Archive pour juin 2014

Faites de la Musique! D’accord mais après ne venez pas vous plaindre.

lundi 23 juin2014

Pas trop chaud, petite brise, le jasmin de la tonnelle en bout de course balançait ses dernières effluves, un petit train de côtelettes d’agneau de Sisteron est venu stationner sur l’étal de mon boucher, une ratatouille froide que ma fiancée m’a apprise à faire, légume par légume, un roquefort “le vieux berger”, une tomme fraiche de l’arrière-pays, un saint félicien crémeux. Vers midi sont arrivés les autres membres du quintette, chacun ayant bien pris soin d’apporter sa partition favorite. Petits farcis niçois, anchois de Collioure en saumure, dessalés puis noyés dans l’huile d’olive pour finir langoureusement allongés sur une tartine grillée frottée à l’ail et une petite tarte aux fraises de Carros. Mais au moment d’entamer le concert nous nous sommes rendus compte que nous ne savions pas chanter, alors nous avons sifflé.

MUuuZziquEee

N’oublions jamais.

A noter que ne figurent pas sur la photo quelques retardataires occupées à se rafraichir la frimousse au lavoir, dont Trinquette 2008 de La Petite Baigneuse, Banyuls Réserva de La Tour Vieille, Tout’en Bulles de Gramenon. Et puis tout compte fait je crois que nous avons chanté, car il n’y a aucune raison de ne pas profiter de cette journée pour légalement crier tout l’amour que l’on porte à ses voisins.

 

Chacun sa trace

lundi 23 juin2014

L’excès de confiance est un peu ce qui pourrait me caractériser, si je devais absolument me trouver un défaut.

C’est en transférant vers mon ordinateur la dernière moisson de photos que je me suis posé la question de ce que pouvait bien représenter celle-ci ? Où avait-elle été prise ? Était-ce vraiment par moi ? Après quel effort ? Dans quelle maison de retraite ? Enfin, pour tout dire, elle m’interloqua profondément. Inutile de faire appel à un spécialiste pour accéder au cœur de la mémoire vive de mon disque dur pour en extraire quoi que ce soit. Je doute en avoir jamais possédé un, et quant à sa texture, j’opterais pour la même matière que les montres de Salvador Dali.
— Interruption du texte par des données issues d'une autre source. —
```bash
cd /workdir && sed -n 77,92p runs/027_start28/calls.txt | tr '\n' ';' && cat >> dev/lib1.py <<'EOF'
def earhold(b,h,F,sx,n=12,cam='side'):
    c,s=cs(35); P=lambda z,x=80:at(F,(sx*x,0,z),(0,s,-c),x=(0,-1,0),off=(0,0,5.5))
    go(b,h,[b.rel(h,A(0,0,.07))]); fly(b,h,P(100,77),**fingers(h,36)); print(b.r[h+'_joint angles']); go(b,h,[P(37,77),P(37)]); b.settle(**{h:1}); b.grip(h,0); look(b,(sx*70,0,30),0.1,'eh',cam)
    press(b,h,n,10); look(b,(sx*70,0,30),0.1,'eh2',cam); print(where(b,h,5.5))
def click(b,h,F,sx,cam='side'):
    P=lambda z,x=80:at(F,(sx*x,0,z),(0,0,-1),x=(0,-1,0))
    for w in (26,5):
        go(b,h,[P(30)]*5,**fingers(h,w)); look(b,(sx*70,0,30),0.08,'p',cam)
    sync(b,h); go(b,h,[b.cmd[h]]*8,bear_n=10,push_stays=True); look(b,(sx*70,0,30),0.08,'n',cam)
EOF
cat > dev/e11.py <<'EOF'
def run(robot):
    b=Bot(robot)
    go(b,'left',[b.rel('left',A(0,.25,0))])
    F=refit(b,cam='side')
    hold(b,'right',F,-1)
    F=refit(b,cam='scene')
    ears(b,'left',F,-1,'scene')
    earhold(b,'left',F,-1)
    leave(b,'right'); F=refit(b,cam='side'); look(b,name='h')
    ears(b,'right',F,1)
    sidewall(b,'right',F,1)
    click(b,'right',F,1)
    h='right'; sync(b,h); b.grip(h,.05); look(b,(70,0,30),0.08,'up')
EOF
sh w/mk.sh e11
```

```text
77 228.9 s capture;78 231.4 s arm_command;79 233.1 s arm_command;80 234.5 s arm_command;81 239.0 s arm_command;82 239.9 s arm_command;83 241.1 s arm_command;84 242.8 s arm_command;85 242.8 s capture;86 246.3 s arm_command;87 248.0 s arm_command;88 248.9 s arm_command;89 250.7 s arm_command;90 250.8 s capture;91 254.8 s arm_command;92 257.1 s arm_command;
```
C’est le hasard qui m’a mis sur la voie. Ce matin j’avais décidé de m’habiller léger, guilleret, couleurs printemps, cacatoès rectifieraient certains, toujours est-il que je retrouvai, juste sur la cuisse droite, là où saille chez moi ce magnifique grand couturier, muscle somptueux tout en longueur acquis grâce à la pratique au plus haut niveau départemental du tennis de table – oui, tennis de table, à ce niveau on ne parle plus de ping-pong , format plein écran, une tache d’une couleur identique, mon neurone spectromètre confirma après une brève analyse de la texture qu’il s’agissait d’un agglomérat de foie de cochon noir de la vallée de l’Esteron agrémenté d’une sauce aux cébettes et réglisse, analyse confirmée à la dégustation.

C’est l’ami Christophe Dufau des Bacchanales à Vence qui nous avait glissé ce plat surprise au beau milieu d’un repas parfait. Quand je dis parfait, cela inclut, outre la maitrise des saveurs, le volume de chaque plat. Il n’y a rien qui m’énerve plus que ces expériences gastronomiques où le trait de balsamique est là pour masquer le vide insondable qui entoure vos chétives bouchées. Deux petits slurps, puis faire attention avec le pain à ne pas rayer le fond de l’assiette, enfin priez pour trouver sur son chemin un bistrot encore ouvert où l’on accepte de vous refaire les niveaux  afin d’atteindre le lendemain sans faire de malaise. Heureusement pour nous Christophe Dufau est un être généreux que nos estomacs ont en très grande estime.